A big surprise showed up on my double-net value search, a self-designed screen I've used for many years that identifies companies trading between 1 and 2 times net current asset value, or NCAV. In terms of market cap, the company in question is the largest that screen has identified in years. The stock is Rivian Automotive (RIVN) , which currently trades at 1.99x NCAV.
A company's road to trading at these levels is typically caused in large part by a declining stock price. Rivian, which went public last November at $78 jumped to $172 just days later, since has seen its price decline all the way to Tuesday's $31.40 close. Rivian shares are down nearly 70% year to date; delivery delays are at least part of the culprit.
Rivian ended its latest quarter with $16.4 billion, or just over $18.25 a share, in cash and slightly more than $1.2 billion in debt. While the current market cap is about $28 billion, the enterprise value (EV) is less than $13 billion.
If Rivian was profitable and not burning cash, the current NCAV valuation would be more meaningful, at least to this investor. However, Rivian is expected to lose money for the next five fiscal years. That's not surprising for a start-up. Revenue was just $55 million in 2021 but is expected to ramp up quickly to $13 billion by 2024 and $44 billion by 2027. However, it is a long road to profitability.
Rivian is clearly a growth story; Morgan Stanley expects that it might be the company that one day will challenge Tesla (TSLA) . This is not my cup of tea, but should be fun to watch.
More on the concept of double-nets: All else being equal, such a valuation can indicate a potentially cheap valuation, at least relative to net current assets. On the flip side, it also can identify companies that have seen their best days behind them, or, worse, are in a death spiral. Over the years, this has been fertile hunting ground for takeovers, especially when companies have a lot of cash on their books.

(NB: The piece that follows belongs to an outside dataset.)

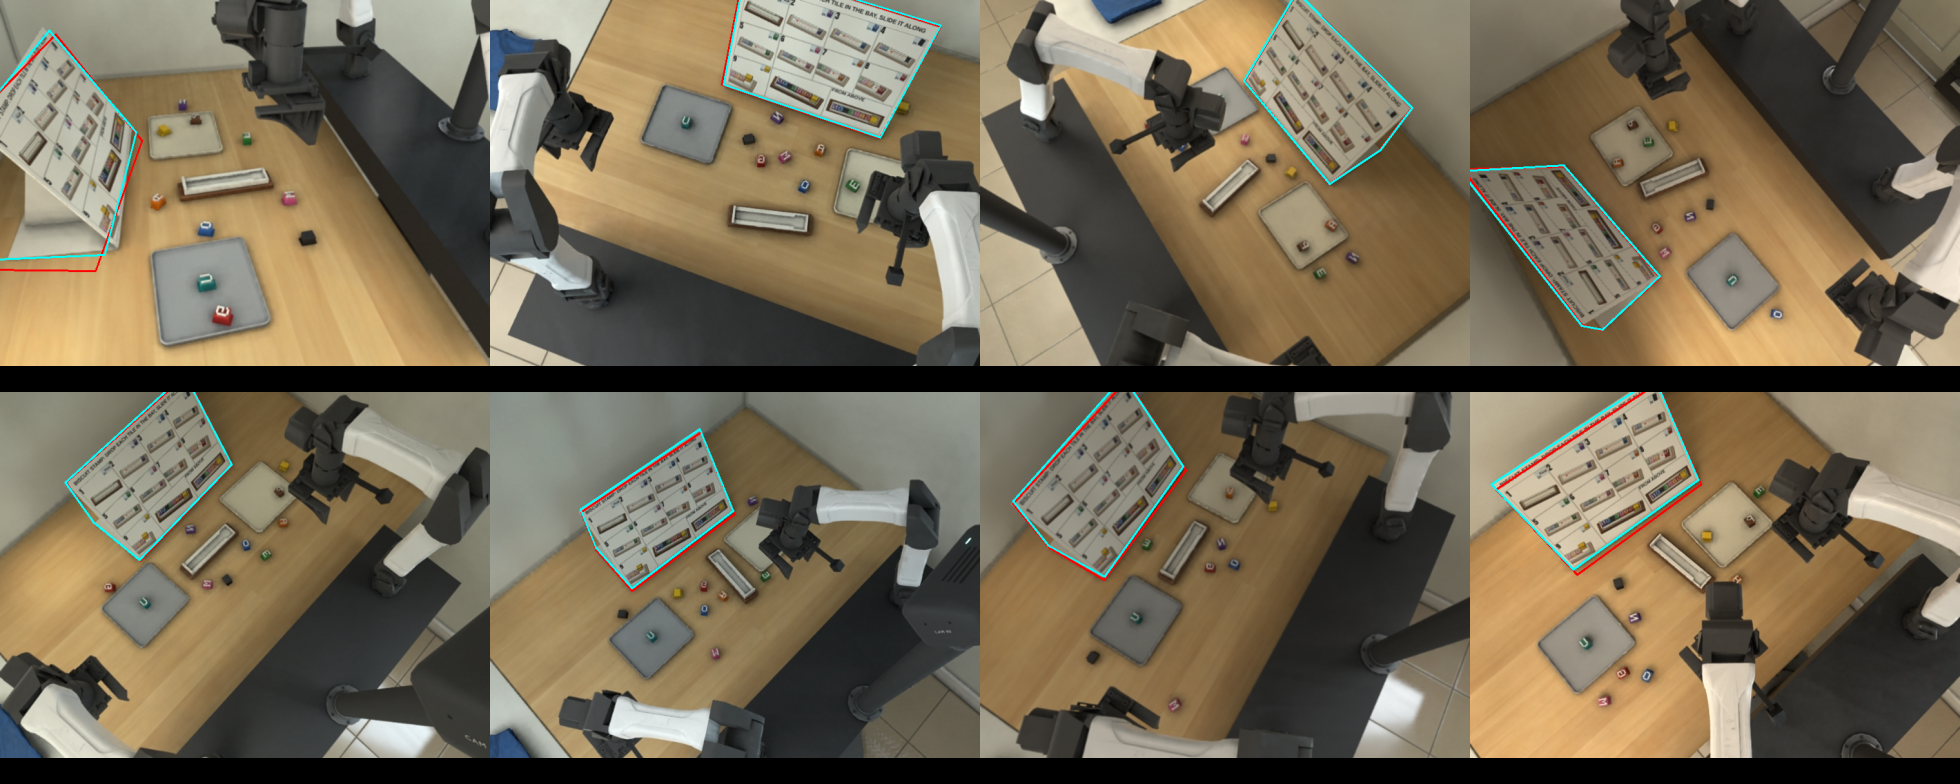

By way of a reminder, the formula for NCAV is current assets minus total liabilities, the product of which is divided into market cap. Long-term assets are not figured into the calculation, which can provide a margin of safety, depending on the magnitude and quality of those assets. This an underbelly of value investing; double-nets are a self-coined term based on Benjamin Graham's concept of net/nets, which Graham defined as companies trading at less than two-thirds of NCAV.